Ainsi celle prise par Mike Moore de Luke Piri souffrant de la famine au Malawi en 2002, celle prise par Kevin Carter d’un enfant affamé qu’un vautour observe dans le sud du Soudan en 1993, celles de Big Foot prises à Wounded Knee par Clarence G. Morledge en 1890 ; celle de Nsala et des restes de sa fille prise par Alice Seeley Harris en 1904 ; celle de Kim Phuc brûlée lors d’une attaque au napalm au Viêtnam prise par Nick Ut en 1972 ; la photo Cuesta del Plomo prise par Susan Meiselas en juillet 1978.
D’autres sont plus allusives et ne révèlent l’atrocité que par ce qu’elles suggèrent à l’imagination : ainsi, la seule photographie qui existe de la famine qui a frappé la Chine entre 1958 et 1961 prise par Li Feng en 1958 ; celle, par ailleurs elle aussi devenue iconique, du champignon atomique sur Nagasaki prise en août 1945 ; celles, plus métaphoriques, prises par Shahidul Alam au Bangladesh ; celle de ces protestataires attaqués pendant un repas qu’a prise Fred Blackwell à Jackson au Mississippi en mai 1963 ; celles de Ian Berry montrant le mouvement d’une foule fuyant une fusillade dans le township de Sharpeville le 21 mars 1960 ; celles de ces condamnés à mort par le régime de Pol Pot photographiés quelques instants avant d’être abattus. Il y a enfin ces photographies qui reflètent quelque chose comme une « banalité » de l’atrocité – ou une apparente indifférence face à ce qui se joue au même moment – qui sourd par exemple du quotidien des populations juives vivant sous le joug nazi en Roumanie ou des officiers SS socialisant aux portes d’Auschwitz. Ici, la violence n’est plus même allusive, elle est dans une certaine mesure supposée, peut-être même projetée sur les photographies par celui qui les regarde.

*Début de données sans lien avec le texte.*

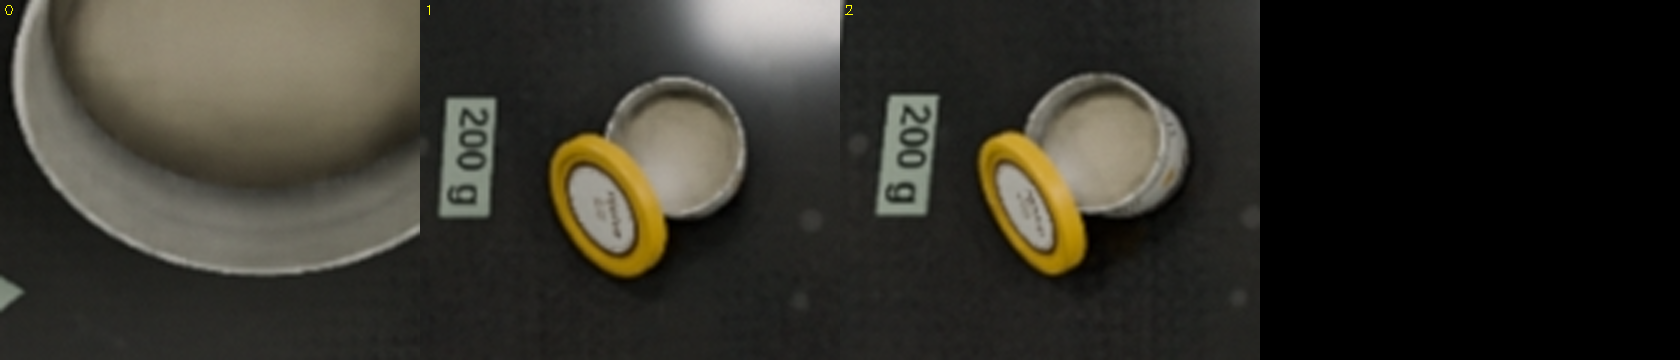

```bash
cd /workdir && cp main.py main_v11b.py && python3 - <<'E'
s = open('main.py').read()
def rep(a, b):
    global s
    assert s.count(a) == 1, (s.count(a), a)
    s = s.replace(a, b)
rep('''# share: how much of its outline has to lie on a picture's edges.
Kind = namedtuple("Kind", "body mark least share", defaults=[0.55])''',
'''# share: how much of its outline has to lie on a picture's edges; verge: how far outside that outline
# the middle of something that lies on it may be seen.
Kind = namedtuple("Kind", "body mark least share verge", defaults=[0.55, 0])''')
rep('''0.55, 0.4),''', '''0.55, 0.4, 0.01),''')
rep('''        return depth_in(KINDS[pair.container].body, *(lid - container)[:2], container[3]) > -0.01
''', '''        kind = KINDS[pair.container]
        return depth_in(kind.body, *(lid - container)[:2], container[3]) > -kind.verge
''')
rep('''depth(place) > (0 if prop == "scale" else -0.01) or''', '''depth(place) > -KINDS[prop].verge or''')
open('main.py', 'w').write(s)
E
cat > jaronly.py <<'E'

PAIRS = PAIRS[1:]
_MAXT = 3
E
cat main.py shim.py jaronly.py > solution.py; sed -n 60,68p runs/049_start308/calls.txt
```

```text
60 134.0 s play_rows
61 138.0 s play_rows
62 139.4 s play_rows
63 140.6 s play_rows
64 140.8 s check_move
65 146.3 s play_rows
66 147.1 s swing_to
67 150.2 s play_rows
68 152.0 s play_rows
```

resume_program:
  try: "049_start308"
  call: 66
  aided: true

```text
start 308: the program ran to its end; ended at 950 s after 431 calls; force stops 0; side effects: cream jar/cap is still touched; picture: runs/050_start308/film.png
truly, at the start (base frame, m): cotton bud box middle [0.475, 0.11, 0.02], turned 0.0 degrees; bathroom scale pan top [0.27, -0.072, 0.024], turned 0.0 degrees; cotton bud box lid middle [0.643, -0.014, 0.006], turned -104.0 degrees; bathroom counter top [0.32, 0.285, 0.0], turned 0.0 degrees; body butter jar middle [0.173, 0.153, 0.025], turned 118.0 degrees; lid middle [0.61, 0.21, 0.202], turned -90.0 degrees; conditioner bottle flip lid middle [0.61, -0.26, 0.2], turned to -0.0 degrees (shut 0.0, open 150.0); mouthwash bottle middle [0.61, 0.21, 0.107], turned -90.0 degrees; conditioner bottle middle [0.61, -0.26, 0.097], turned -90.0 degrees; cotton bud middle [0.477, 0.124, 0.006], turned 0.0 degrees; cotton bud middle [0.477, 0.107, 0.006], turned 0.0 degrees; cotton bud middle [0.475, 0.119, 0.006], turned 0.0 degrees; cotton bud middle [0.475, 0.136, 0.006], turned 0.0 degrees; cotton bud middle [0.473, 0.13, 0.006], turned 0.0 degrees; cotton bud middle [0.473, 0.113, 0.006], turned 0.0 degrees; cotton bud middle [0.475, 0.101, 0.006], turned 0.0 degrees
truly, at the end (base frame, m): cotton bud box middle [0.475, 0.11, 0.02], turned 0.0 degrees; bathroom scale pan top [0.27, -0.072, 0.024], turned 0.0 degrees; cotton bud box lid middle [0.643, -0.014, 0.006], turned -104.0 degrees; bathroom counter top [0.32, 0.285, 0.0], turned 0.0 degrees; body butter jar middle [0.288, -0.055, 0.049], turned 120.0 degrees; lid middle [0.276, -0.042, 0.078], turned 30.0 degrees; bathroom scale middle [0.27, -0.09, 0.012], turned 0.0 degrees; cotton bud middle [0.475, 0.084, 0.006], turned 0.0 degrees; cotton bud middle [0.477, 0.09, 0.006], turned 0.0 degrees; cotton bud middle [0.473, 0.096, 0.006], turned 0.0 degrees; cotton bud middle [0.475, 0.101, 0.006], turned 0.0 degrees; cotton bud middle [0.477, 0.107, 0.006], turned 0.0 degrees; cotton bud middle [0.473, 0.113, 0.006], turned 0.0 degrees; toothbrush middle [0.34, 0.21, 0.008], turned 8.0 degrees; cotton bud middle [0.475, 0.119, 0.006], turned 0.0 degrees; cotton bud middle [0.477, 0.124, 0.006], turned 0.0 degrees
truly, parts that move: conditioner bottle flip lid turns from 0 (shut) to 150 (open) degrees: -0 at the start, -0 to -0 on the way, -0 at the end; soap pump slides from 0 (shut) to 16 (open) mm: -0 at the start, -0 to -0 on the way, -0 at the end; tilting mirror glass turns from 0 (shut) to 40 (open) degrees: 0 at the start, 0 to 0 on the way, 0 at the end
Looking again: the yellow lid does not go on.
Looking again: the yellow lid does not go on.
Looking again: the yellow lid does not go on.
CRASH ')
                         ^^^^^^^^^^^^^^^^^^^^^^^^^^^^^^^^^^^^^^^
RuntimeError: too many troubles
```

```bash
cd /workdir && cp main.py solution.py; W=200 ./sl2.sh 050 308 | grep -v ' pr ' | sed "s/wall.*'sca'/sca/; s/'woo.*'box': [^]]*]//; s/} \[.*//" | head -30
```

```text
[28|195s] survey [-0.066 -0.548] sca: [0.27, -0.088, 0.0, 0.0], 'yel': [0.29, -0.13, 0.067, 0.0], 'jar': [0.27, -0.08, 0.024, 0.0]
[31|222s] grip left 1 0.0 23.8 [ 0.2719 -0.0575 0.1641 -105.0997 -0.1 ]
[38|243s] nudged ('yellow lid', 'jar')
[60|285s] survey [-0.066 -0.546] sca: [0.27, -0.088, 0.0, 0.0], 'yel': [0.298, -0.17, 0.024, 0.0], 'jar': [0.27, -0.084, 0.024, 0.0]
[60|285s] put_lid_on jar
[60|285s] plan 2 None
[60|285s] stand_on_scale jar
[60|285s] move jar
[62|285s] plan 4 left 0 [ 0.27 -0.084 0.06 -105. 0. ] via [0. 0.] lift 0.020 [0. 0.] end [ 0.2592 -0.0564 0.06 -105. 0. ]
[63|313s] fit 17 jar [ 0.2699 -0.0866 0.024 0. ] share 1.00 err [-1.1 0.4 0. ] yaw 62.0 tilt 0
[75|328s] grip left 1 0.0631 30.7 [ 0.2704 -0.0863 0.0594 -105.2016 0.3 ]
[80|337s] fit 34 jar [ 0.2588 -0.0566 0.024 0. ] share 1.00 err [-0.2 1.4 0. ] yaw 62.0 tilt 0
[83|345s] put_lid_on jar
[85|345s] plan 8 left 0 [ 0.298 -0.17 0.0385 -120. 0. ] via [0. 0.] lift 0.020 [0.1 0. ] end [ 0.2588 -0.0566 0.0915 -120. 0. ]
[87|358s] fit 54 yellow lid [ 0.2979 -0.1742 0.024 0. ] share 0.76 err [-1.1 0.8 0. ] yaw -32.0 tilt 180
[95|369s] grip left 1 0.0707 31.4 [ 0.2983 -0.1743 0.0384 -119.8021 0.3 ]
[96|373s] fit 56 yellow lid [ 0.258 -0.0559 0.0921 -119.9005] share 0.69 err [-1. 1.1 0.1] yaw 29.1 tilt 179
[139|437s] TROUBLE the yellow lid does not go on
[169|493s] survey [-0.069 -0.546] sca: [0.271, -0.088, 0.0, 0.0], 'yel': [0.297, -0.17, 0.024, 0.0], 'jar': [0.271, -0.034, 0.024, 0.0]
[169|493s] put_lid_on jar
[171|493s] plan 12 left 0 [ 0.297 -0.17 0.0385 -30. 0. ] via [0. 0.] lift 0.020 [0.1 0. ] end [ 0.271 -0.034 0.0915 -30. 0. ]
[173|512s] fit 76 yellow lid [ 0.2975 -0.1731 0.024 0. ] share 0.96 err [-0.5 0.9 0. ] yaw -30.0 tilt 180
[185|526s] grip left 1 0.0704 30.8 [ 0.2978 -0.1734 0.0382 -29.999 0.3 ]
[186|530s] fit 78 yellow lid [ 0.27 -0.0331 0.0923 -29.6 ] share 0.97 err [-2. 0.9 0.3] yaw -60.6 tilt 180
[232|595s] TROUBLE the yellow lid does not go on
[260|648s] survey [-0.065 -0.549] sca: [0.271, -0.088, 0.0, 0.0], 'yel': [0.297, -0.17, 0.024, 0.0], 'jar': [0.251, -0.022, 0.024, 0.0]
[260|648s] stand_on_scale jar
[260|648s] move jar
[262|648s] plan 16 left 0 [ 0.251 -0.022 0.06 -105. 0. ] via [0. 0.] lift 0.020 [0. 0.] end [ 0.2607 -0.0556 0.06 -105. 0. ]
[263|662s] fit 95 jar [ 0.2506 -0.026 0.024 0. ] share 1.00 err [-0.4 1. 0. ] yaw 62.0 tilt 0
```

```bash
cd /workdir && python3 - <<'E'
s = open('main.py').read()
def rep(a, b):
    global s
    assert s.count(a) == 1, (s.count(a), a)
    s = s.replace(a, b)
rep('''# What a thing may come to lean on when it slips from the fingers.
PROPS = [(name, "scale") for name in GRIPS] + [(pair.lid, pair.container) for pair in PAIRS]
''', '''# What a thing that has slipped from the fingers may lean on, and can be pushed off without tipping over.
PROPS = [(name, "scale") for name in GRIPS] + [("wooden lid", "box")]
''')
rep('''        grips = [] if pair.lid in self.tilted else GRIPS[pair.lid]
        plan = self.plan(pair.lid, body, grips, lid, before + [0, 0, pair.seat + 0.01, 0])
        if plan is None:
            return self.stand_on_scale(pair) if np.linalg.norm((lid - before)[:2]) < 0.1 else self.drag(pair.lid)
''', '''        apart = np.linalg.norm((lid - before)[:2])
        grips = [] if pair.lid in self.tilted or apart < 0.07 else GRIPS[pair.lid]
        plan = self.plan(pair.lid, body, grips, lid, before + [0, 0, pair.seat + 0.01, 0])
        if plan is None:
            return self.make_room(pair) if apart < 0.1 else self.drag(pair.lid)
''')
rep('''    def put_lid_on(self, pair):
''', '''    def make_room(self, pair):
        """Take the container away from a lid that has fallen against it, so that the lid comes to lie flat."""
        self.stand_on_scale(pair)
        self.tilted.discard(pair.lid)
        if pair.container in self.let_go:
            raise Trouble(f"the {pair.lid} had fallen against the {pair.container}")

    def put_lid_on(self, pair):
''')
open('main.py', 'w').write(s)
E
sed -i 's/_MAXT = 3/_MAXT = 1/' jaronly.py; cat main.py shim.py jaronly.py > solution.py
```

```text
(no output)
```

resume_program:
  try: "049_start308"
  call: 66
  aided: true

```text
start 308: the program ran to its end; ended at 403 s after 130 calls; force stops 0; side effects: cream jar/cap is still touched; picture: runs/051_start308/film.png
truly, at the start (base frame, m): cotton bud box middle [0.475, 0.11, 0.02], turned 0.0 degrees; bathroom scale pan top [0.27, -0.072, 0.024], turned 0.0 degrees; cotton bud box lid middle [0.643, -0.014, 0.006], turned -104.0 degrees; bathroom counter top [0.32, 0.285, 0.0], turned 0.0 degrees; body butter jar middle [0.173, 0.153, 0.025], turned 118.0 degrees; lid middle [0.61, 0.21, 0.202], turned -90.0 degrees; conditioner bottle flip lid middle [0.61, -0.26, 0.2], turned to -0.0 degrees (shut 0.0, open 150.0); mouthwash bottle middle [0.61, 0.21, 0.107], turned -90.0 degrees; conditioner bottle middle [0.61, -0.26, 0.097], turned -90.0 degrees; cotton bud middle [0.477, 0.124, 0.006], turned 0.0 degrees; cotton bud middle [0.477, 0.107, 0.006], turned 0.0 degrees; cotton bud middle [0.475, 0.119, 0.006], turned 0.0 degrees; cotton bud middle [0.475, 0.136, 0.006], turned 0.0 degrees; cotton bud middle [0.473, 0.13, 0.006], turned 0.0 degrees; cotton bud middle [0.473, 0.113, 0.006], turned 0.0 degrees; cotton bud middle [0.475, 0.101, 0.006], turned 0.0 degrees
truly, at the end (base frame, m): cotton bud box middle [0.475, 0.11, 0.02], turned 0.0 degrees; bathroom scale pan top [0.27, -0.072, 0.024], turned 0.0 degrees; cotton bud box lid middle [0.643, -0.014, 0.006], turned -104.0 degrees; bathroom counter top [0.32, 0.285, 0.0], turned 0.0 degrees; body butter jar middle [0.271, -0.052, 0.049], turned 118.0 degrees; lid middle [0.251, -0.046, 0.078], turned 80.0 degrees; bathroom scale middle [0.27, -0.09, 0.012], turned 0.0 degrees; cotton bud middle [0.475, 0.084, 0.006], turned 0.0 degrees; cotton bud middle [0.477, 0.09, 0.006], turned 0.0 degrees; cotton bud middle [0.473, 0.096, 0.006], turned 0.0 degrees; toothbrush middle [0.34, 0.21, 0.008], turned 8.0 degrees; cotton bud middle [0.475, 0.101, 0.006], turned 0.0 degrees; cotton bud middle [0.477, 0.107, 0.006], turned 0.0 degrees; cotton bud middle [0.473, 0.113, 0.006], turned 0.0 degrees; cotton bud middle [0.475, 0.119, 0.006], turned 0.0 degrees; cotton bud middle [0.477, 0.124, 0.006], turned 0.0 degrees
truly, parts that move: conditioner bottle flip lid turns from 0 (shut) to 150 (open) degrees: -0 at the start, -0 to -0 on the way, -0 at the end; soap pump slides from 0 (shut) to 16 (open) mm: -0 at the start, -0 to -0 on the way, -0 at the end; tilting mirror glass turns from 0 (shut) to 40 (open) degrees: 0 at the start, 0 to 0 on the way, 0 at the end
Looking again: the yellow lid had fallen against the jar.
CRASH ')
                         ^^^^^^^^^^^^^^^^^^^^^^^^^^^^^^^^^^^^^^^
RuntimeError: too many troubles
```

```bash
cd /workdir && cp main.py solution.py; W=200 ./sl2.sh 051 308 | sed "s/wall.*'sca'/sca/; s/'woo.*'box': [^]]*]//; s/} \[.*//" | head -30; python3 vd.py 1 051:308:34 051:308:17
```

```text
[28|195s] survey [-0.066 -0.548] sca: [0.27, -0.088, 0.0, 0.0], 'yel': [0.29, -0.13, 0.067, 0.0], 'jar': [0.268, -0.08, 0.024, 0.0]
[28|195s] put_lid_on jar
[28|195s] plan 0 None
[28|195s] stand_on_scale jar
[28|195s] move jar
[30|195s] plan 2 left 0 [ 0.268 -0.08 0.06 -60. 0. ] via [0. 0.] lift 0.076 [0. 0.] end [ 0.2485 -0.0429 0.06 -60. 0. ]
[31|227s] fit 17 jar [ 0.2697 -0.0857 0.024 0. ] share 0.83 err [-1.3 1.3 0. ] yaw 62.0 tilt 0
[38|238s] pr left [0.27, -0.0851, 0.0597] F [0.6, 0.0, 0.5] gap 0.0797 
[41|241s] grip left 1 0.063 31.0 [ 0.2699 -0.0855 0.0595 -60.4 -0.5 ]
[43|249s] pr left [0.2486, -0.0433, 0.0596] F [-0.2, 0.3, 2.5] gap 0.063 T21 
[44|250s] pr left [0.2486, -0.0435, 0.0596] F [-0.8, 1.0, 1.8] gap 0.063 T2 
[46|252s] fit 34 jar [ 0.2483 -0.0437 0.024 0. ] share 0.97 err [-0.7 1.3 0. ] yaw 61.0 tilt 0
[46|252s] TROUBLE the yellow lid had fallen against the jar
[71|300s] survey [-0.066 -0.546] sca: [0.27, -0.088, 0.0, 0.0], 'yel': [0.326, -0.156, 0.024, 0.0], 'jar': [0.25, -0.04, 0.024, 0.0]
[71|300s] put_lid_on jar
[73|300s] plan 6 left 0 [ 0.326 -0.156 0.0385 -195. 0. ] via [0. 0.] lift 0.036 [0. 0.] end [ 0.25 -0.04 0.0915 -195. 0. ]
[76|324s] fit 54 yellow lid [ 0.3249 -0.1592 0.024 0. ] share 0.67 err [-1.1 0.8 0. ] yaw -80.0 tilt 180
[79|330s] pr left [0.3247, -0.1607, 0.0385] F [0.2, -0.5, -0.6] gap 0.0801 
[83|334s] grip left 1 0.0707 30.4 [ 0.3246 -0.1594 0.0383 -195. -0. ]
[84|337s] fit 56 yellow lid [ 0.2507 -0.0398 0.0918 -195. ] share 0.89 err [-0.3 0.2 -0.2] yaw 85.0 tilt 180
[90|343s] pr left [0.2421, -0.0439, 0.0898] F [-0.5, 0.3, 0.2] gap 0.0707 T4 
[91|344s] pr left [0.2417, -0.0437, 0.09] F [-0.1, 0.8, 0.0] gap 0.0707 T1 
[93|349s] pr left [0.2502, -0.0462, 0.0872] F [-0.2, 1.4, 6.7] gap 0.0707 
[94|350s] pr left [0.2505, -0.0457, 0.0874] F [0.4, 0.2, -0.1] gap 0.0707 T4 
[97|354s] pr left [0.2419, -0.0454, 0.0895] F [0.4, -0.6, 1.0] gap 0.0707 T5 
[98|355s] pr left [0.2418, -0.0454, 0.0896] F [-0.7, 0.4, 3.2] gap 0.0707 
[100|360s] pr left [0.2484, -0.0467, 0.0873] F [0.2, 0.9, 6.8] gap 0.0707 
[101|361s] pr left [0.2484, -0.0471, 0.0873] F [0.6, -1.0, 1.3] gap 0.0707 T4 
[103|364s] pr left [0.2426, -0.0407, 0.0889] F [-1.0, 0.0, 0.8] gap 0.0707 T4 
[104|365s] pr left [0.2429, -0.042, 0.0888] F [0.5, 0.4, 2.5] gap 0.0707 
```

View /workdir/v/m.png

À ce moment, Picturing Atrocity s’éloigne de son point d’équilibre et les notions d’atrocité ordinaire et d’atrocité de biais qui sont alors évoquées conduisent à la limite d’une représentation de la violence qui, sans cesser d’être violente, requiert néanmoins d’être rendue plus explicite en tant que telle. La signification qui en est donnée, et l’atrocité qui est représentée elle-même, apparaissant en effet en supplément de ce qui est visuellement montré, comblant le vide de ce qui demeure en filigrane. Ici, le lecteur regrettera que l’un des sens possibles du sous-titre de l’ouvrage ne soit pas un peu plus central au propos. Au-delà de la photographie de crises, que signifie cette crise de la photographie ? Une part de la réponse se trouve peut-être dans ces photographies d’atrocités qui s’offrent comme des œuvres d’art.
La crise se révèle ainsi dans la critique que l’on pourra faire de certaines photographies qui, dans un tel contexte artistique, sont si belles esthétiquement que l’atrocité qu’elles représentent par ailleurs semble presque s’effacer (par exemple dans la photographie intitulé Taliban prise par Luc Delahaye en Afghanistan en 2001). Plus fondamentalement, l’effort pour offrir une réponse potentiellement un peu plus satisfaisante consistera à représenter l’atrocité tout en résistant consciemment à reproduire celle-ci sous la forme d’un spectacle, lequel finit par nous anesthésier. Témoignent de cet effort ici, la série Lost to Worlds d’Anne Ferran ou le travail de l’artiste libanais Walid Raad, la collaboration entre Alfredo Jaar et David Levi Strauss (Lament of the Images) et les œuvres mémorielles de Lorie Novak.
Jean-François Thibault est professeur au Département de science politique de l’Université de Moncton et vice-doyen de la Faculté des arts et des sciences sociales.